Панна Рузя вышла проводить ее на улицу, а дети кинулись к окнам. Не зная, что бы им сделать, чтобы пани Марья их поняла, они кричали в окна и махали руками.
А Даник — так он забрался коленями на подоконник и, как в тот запомнившийся на всю жизнь день, когда на тротуаре перед школой голосила женщина, взялся рукой за раму форточки. Вот-вот, кажется, крикнет. Но у него перехватило горло.

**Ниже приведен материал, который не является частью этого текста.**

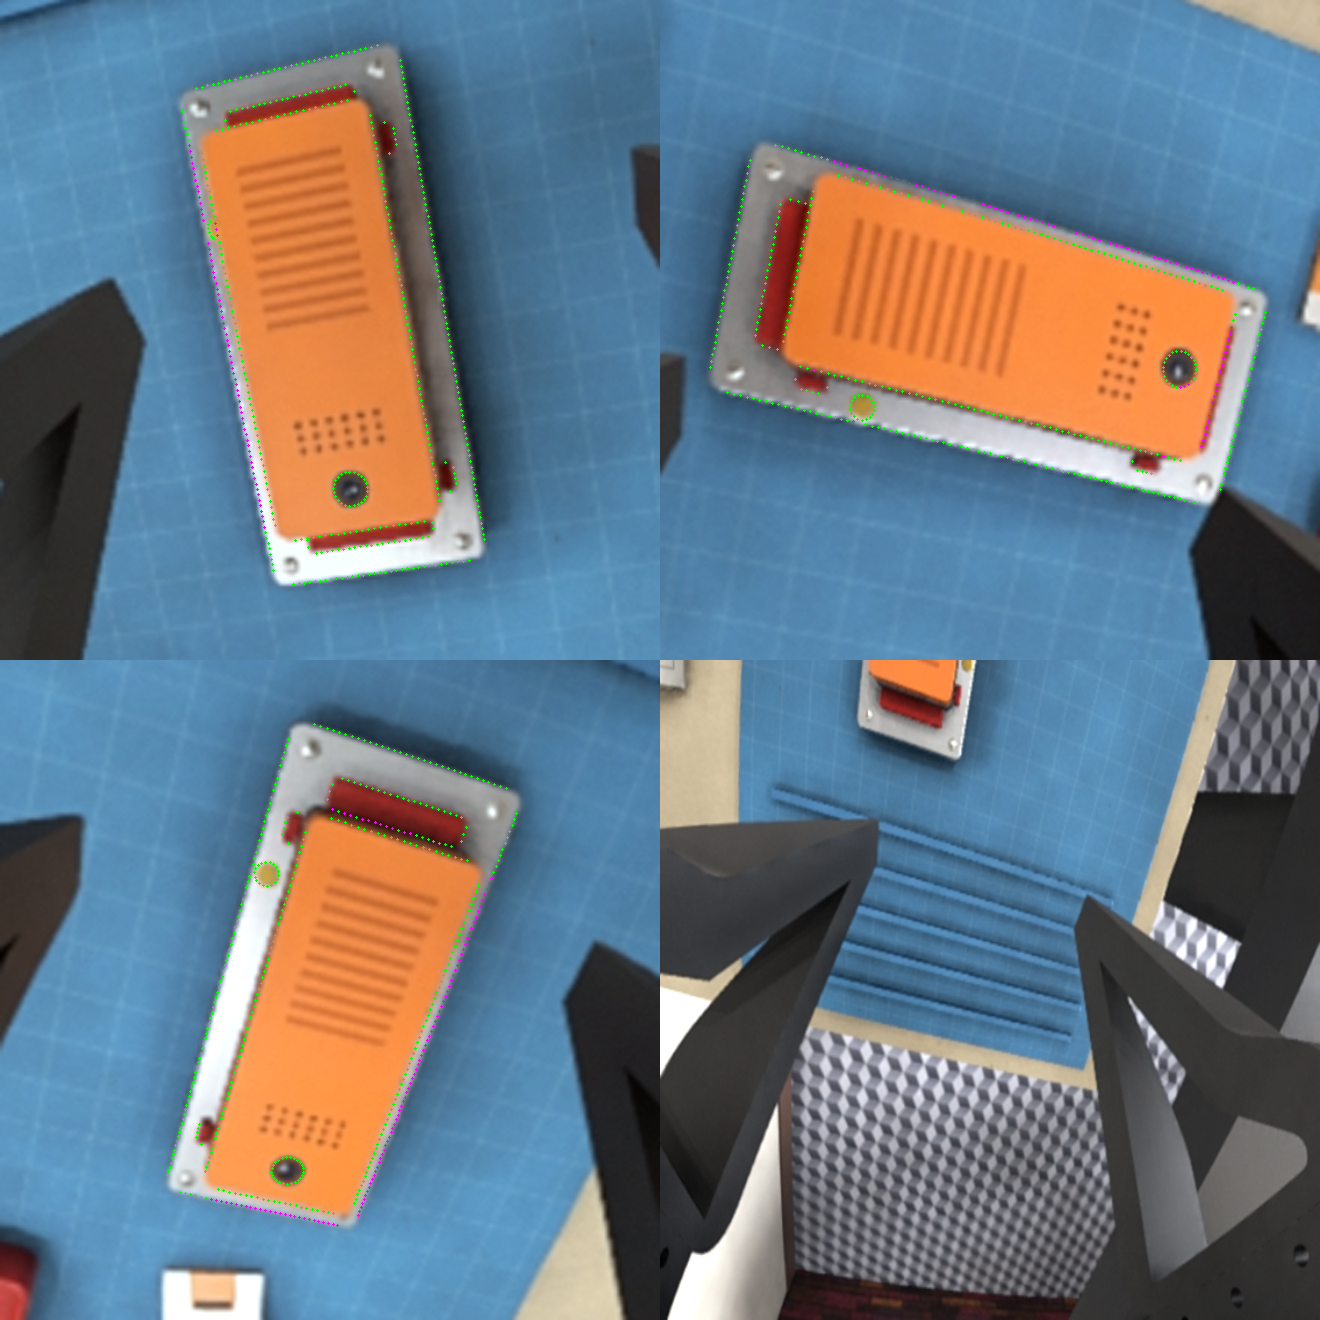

Пани Марья поднялась на пригорок перед школой, оглянулась, помахала рукой и пошла. На середине площади оглянулась еще раз, еще раз помахала. Даник вздрогнул, хотя и сам, кажется, этого не заметил. Мальчику показалось, что помахала она одному ему, в последний раз и — навсегда…
— Ну, не прохвосты вы?! — кричала, стоя перед классом, «девка в разуме». — Хотя бы ты, Данель Малец. Взгромоздился, божий конь, с ногами на окно. Дикарь!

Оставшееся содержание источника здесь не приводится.